The city of Hamden is at it again. From the Planning and Zoning Commission to the mayor himself, everyone wants Quinnipiac students either gone or under stricter regulations. Last week, the Chronicle interviewed the current mayor, Curt Leng. Leng came into office in May and has decided to chit chat with students, including us, informing us about his new policies.
If you read the article, you would have noticed that the mayor suggested that students apply to live off-campus in non-Quinnipiac housing.
The current way to go about living off campus is by looking at houses that you like, contacting the landlord and then signing a lease. The same process that everyone else in the community and state goes through when looking to rent a house.
Good ‘ole Leng wants students to be the exception to that process. Direct quote: “That allows the university [to have] some more control over real problematic locations,” Leng said. “Because the vast majority of our off-campus students are not causing problems in our neighborhoods, but the ones that do and do repeatedly should be dealt with.”
By making students apply, you are taking the aspect of living off-campus away. Students move off campus so they don’t have to abide to university rules. It’s called “growing up.” In fact, it’s what real real people do all the time. They live in rented homes and when they throw parties and the music gets too loud, the police come and tell them to turn it down.

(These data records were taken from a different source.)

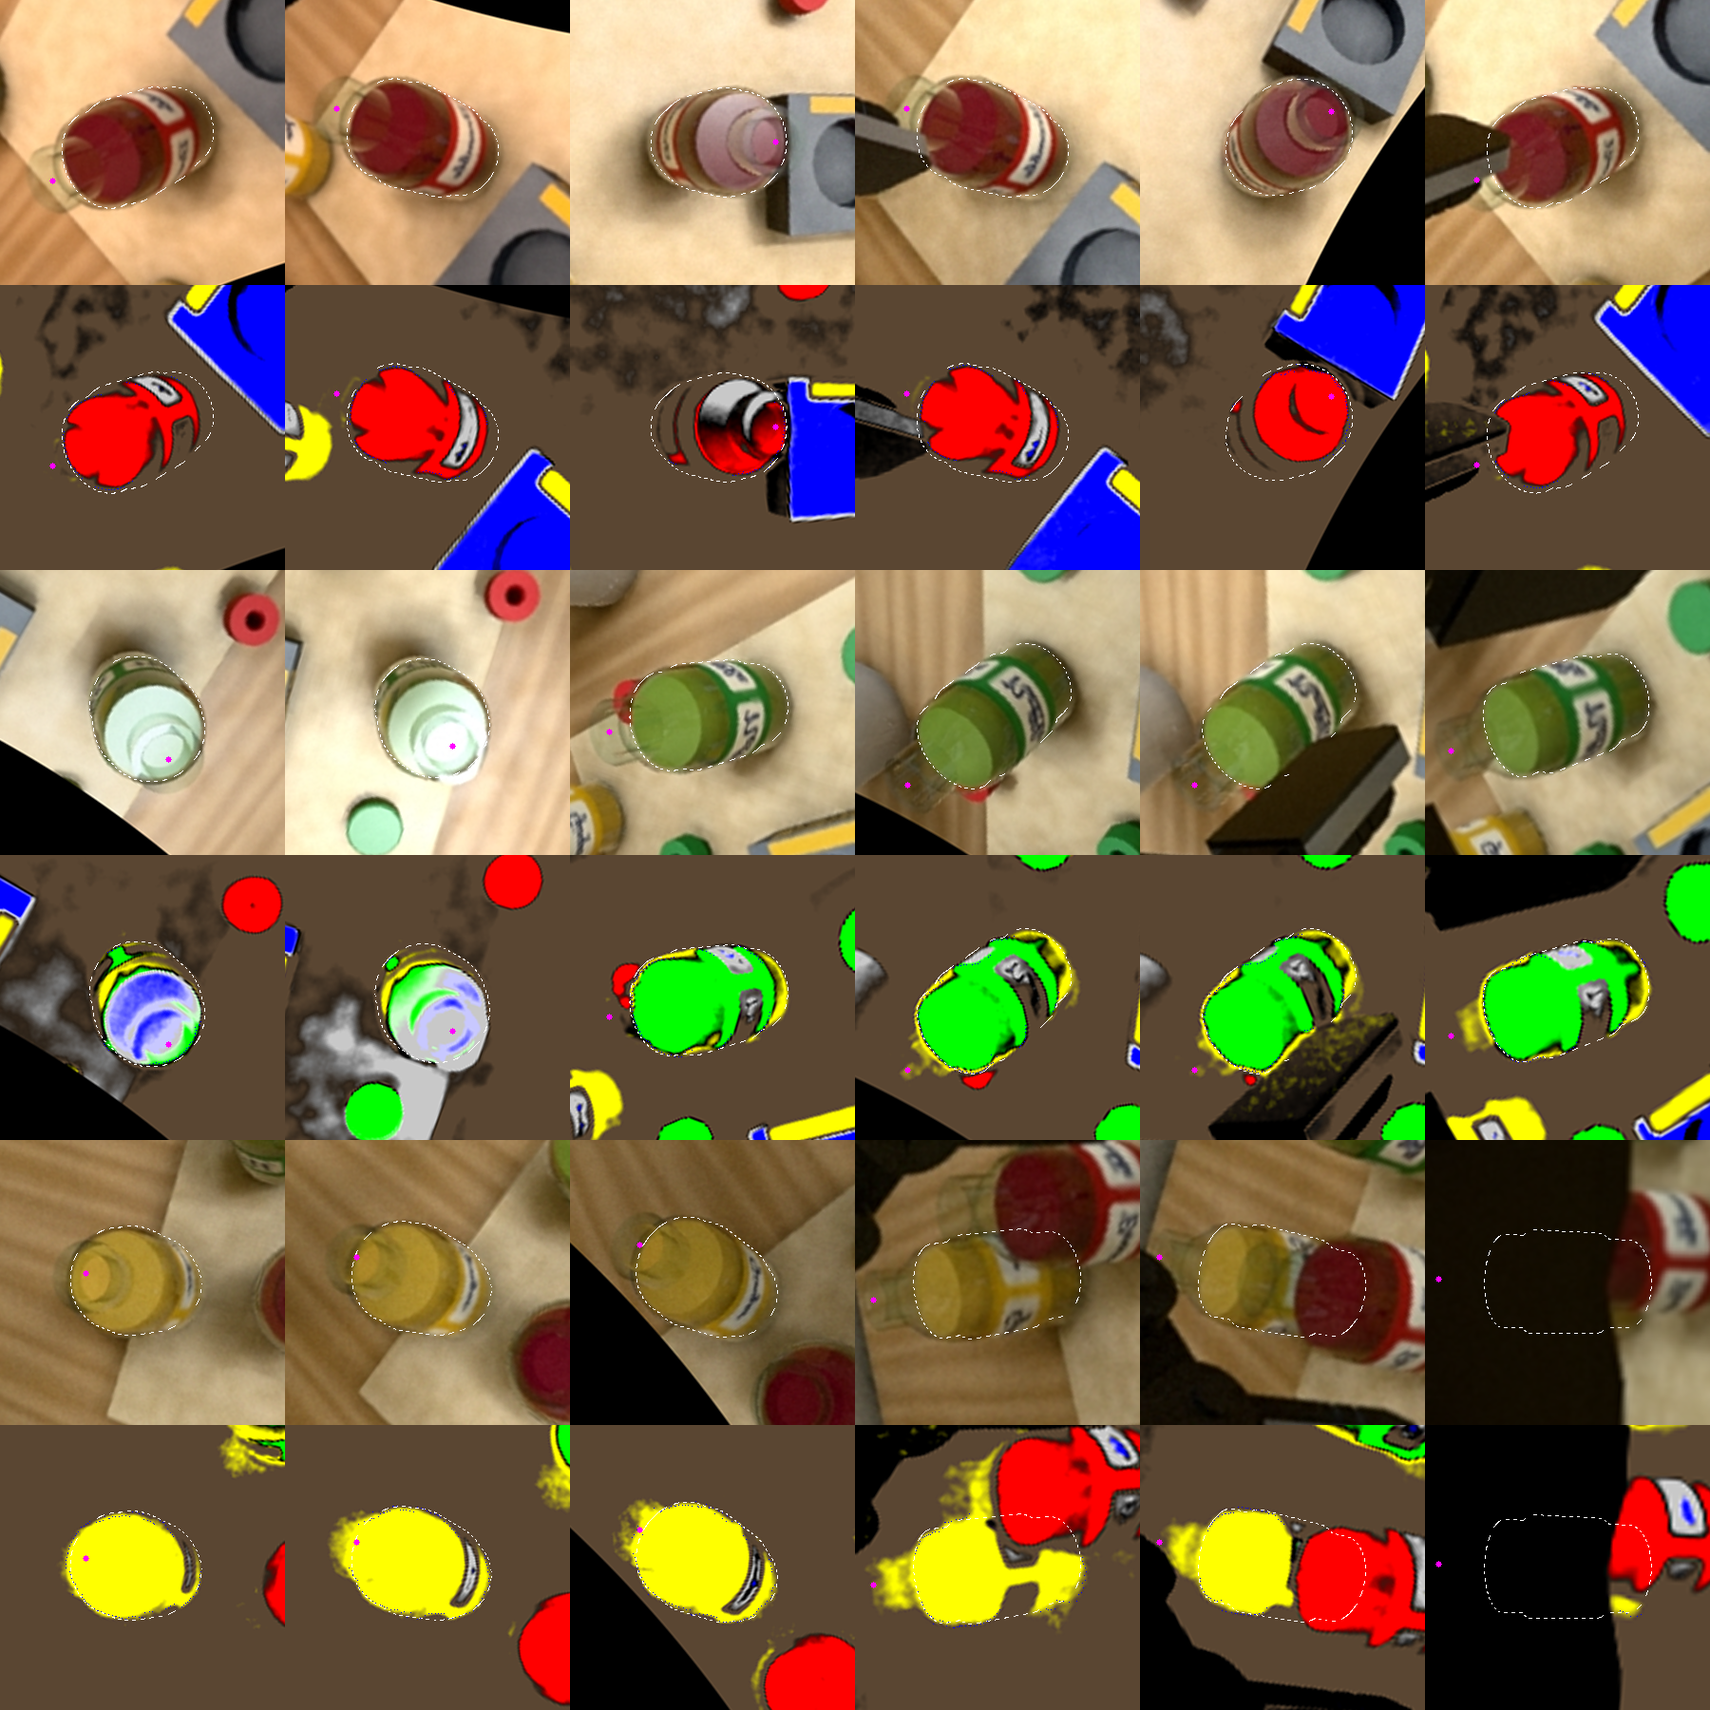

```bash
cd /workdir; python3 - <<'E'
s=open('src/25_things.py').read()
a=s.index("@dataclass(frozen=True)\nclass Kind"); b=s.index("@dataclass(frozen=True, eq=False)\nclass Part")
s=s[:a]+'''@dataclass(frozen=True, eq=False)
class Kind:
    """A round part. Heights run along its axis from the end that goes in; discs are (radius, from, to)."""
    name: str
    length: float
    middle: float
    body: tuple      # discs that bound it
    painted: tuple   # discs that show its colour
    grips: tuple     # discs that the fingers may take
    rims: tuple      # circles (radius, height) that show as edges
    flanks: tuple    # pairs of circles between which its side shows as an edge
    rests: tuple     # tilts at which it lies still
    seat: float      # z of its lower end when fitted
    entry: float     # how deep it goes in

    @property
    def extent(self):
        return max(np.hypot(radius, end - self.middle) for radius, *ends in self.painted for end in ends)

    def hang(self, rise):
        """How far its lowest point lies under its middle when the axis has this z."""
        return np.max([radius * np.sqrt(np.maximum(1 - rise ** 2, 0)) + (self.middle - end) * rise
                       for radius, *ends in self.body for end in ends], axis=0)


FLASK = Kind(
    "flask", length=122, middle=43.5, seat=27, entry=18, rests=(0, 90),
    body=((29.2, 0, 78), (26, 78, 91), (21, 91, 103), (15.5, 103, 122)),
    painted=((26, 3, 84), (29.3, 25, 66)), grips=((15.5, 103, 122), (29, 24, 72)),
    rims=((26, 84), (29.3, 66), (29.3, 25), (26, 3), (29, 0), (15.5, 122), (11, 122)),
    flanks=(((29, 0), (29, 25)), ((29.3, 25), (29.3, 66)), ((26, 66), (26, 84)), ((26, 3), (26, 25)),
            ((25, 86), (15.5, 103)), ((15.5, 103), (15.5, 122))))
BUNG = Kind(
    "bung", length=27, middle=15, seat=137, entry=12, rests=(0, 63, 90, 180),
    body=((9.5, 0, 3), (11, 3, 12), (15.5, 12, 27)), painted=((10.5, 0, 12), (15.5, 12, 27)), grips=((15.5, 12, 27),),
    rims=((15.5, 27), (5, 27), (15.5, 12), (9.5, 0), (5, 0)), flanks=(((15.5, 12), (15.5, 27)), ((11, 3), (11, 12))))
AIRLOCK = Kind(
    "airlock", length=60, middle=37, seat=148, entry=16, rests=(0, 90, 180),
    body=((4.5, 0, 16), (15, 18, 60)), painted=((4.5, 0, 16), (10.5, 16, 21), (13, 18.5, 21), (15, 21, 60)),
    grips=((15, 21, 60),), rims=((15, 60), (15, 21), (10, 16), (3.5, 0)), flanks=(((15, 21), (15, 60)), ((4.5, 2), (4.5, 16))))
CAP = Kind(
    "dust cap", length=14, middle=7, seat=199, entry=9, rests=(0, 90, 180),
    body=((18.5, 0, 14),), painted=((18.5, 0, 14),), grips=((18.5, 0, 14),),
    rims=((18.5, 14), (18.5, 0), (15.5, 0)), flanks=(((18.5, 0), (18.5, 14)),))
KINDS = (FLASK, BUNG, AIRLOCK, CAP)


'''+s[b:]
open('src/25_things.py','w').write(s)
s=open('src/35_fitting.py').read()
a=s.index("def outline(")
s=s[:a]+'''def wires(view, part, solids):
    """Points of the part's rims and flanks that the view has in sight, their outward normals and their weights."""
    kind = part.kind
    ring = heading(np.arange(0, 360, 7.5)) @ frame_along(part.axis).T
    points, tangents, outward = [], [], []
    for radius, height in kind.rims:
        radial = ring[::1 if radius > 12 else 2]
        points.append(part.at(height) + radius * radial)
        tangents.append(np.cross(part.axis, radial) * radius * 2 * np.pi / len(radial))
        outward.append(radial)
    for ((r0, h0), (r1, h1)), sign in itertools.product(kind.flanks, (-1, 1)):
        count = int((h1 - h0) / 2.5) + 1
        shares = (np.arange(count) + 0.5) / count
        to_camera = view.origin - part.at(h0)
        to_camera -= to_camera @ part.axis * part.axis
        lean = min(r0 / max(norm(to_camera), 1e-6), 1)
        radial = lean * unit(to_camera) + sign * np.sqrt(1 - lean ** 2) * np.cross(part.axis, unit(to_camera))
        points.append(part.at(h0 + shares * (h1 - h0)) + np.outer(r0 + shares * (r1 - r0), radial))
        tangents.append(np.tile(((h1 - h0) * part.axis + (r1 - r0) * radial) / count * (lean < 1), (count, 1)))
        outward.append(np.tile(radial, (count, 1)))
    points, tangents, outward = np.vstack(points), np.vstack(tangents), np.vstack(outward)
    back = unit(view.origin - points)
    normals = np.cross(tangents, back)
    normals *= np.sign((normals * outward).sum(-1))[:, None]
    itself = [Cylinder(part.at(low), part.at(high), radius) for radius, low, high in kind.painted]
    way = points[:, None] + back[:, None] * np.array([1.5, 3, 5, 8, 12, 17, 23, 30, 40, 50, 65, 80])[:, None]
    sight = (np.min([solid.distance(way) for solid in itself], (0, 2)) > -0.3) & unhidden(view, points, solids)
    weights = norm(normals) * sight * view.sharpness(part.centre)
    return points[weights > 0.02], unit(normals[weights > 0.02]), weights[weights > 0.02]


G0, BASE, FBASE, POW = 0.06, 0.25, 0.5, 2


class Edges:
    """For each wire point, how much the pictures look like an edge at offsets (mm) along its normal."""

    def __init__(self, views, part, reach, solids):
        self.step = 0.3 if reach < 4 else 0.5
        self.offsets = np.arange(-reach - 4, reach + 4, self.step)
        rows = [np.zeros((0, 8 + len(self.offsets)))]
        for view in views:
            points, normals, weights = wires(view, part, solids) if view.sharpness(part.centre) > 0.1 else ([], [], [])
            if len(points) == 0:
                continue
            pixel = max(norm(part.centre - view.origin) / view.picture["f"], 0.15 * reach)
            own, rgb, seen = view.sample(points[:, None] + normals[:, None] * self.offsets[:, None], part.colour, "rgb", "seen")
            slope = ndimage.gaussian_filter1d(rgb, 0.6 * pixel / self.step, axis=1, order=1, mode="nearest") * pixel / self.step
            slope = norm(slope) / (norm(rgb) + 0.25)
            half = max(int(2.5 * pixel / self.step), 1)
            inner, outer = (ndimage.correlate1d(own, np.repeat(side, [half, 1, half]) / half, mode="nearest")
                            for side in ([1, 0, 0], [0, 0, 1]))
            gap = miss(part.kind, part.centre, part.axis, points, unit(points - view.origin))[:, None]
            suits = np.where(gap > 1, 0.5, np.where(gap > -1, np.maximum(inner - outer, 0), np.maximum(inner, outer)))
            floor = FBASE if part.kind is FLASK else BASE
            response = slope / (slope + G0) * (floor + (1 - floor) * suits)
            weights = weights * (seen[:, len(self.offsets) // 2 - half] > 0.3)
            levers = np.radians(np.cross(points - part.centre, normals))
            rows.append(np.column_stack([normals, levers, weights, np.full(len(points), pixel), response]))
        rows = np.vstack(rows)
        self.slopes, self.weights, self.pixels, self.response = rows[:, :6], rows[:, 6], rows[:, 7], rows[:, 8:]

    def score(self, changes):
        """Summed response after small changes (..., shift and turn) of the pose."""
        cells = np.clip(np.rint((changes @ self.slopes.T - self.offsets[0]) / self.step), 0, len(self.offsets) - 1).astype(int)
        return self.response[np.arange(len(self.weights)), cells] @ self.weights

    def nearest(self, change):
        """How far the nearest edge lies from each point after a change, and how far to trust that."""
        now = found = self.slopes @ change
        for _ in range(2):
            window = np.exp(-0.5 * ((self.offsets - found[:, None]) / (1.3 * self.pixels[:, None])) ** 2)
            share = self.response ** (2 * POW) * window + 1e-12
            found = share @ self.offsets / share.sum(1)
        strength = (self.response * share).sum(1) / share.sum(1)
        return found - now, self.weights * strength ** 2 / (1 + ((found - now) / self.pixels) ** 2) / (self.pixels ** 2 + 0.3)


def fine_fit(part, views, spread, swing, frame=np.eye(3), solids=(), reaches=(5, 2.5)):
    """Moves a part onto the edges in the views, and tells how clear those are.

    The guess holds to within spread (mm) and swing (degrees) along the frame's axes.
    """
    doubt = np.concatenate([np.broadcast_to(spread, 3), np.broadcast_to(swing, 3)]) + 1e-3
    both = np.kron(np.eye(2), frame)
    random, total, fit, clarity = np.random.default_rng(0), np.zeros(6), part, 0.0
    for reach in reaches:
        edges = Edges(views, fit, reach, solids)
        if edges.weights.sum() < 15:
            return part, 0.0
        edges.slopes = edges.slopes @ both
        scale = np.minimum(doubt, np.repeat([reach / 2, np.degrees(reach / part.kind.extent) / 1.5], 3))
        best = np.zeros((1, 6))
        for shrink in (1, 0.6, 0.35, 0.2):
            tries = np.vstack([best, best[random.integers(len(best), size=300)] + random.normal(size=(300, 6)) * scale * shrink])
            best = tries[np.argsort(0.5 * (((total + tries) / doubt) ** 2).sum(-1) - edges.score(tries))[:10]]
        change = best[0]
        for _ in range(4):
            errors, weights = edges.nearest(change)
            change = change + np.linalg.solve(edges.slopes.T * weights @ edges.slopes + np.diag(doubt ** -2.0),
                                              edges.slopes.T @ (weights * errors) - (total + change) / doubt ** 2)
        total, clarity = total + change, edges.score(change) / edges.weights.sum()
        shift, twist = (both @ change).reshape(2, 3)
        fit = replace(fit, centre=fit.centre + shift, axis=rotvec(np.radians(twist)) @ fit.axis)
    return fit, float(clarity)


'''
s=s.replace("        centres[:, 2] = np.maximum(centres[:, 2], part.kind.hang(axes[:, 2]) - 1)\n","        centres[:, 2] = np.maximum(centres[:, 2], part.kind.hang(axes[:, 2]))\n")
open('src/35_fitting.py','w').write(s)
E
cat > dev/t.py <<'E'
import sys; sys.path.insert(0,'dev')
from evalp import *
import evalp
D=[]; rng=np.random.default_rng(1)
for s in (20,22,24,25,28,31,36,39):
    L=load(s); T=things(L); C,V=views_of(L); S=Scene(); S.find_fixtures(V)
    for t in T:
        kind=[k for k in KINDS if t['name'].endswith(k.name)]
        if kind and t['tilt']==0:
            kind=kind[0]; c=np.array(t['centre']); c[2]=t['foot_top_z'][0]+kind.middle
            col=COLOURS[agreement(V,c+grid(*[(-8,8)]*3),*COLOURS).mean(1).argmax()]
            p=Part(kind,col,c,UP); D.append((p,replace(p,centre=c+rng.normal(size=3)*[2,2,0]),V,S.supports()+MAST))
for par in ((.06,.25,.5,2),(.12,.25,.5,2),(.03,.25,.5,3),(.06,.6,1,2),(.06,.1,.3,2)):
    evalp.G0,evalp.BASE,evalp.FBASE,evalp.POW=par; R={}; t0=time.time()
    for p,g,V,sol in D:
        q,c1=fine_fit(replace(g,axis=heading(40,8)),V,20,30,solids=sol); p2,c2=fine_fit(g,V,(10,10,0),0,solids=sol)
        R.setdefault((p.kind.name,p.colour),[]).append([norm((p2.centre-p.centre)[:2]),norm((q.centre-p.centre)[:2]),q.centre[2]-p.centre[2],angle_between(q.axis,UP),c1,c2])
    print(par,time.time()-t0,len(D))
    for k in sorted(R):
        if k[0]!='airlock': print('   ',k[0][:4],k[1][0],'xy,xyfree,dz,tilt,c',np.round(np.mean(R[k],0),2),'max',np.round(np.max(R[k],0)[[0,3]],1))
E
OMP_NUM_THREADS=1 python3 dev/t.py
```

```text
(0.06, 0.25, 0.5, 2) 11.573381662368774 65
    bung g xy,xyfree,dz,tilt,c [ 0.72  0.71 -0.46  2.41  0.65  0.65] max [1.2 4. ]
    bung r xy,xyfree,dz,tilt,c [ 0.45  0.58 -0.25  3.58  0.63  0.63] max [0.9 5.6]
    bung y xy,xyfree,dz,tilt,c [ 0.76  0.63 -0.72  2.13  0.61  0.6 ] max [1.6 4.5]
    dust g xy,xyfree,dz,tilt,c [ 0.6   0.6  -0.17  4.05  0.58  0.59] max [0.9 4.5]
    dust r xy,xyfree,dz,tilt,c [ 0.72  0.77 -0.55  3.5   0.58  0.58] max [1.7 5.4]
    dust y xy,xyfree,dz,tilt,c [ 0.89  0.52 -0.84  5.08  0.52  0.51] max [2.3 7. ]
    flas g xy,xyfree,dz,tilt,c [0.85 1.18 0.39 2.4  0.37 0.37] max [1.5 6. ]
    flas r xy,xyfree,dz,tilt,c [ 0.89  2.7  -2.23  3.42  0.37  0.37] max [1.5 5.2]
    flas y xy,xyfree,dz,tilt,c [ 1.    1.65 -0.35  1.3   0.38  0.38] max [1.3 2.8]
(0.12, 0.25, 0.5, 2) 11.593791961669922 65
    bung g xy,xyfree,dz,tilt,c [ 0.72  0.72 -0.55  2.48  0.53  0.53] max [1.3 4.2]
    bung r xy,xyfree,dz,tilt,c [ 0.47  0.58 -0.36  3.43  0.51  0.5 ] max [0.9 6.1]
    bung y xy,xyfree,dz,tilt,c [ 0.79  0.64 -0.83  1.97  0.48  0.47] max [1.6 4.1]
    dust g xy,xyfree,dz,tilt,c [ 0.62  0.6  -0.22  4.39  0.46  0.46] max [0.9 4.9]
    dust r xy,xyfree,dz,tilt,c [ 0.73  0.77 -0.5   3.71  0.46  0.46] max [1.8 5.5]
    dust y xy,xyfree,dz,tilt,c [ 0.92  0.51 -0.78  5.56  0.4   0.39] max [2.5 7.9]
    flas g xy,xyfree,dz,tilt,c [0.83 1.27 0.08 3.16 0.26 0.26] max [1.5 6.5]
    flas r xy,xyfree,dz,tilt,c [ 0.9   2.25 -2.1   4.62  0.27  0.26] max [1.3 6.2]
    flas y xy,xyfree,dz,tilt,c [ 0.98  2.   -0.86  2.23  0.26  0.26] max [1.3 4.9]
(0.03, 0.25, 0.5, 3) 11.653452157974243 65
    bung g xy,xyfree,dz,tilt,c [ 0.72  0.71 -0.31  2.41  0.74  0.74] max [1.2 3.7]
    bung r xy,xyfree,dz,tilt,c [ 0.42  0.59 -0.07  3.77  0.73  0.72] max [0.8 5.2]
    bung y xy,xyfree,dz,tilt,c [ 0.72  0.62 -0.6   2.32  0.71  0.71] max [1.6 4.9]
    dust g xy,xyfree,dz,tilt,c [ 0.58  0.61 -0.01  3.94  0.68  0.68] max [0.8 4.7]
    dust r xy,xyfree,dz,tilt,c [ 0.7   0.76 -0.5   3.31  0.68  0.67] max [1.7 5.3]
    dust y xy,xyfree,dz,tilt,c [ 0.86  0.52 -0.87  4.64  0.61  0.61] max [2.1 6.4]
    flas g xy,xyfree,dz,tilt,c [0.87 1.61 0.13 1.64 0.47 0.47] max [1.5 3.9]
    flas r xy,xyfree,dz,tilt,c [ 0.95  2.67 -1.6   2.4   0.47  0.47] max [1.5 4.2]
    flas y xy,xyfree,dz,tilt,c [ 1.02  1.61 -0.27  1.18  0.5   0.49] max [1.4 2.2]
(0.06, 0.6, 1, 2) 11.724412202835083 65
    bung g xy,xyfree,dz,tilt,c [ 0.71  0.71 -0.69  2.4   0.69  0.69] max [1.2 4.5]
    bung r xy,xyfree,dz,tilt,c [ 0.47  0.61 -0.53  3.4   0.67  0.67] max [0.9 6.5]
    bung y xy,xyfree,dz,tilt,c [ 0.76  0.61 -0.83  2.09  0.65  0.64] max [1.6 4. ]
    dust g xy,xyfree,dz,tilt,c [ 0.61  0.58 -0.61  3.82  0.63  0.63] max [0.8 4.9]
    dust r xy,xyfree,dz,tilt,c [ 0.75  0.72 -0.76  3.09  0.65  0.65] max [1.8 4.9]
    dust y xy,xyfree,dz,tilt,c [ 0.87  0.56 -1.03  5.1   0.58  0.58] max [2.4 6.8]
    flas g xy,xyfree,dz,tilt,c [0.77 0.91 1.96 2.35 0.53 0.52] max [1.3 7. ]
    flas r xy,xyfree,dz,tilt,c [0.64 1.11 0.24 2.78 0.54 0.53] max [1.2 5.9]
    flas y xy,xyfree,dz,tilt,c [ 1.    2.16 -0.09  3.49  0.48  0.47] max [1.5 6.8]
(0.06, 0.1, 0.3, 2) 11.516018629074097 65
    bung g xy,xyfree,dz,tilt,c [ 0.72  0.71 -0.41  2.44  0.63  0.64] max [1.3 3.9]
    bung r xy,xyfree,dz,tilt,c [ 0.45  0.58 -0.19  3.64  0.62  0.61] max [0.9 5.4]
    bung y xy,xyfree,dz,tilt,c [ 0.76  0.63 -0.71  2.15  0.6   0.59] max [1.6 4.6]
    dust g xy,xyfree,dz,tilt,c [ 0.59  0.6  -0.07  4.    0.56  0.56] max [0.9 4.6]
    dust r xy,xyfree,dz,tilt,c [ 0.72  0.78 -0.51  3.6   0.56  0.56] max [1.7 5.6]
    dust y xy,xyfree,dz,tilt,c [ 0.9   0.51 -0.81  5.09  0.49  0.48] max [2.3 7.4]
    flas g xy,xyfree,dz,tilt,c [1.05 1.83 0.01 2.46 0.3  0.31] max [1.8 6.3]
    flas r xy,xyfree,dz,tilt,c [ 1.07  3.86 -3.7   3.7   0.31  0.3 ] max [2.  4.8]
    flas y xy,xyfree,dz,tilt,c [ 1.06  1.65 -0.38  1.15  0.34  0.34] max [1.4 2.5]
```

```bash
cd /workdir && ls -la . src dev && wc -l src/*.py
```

If students were written up freshman year, this in no way affects their ability to live off-campus. Would you make grown men and women apply to live in a rented home even if they have previously gotten arrested? No. And the mayor is saying we should make kids apply to live off campus if they’ve caused problems previously? Doing so is treating students like they’re a different type of resident completely.
Leng also said he wanted to have the university discipline the students who cause problems for police and residents.
Cause problems…for the police. Isn’t their job…to solve problems…in the community? Hm. No wonder Lahey is peacing out to North Haven.
I just want to address that Lahey said in an interview with the New Haven Register that of the 1,300 students who live off-campus, most of the problems involve about 40 of those students living in eight to 10 privately owned homes. I’m pretty sure the police can handle this one on their own.
“If someone’s just making some noise, I’m not looking to have them arrested, to have them have a record,” Leng said. “Whereas if we’re working together with the university and we have a number of problems in a particular house, we could have a ‘three strikes and you’re out’ type of rule where the university then says ‘Look, you didn’t follow our code of conduct and you can’t live in the neighborhood.’”
What are we, in the third grade? These students living off campus are paying monthly rent, paying for cable and Wi-Fi, paying for gas, food, cleaning their houses and you want to enforce a three-strike system?
What really kills me is that he wants RAs to patrol those areas with the cops — good one. I’m an RA and if he thinks I’m going to go to a privately-rented house party to tell students to quiet down with the Hamden police next me, he’s very wrong.
The town keeps blaming Quinnipiac for the students living off-campus who are rowdy and it is literally the Hamden police’s job to address these problems, just like every other town. Well if they’re going to blame us, it’s time we speak up for ourselves.
As some of you might know, the elections for the Mayor of Hamden are coming up and we have the ability to vote. I suggest you search the Internet to see what these candidates are saying and make in impact in your community by utilizing your right to vote.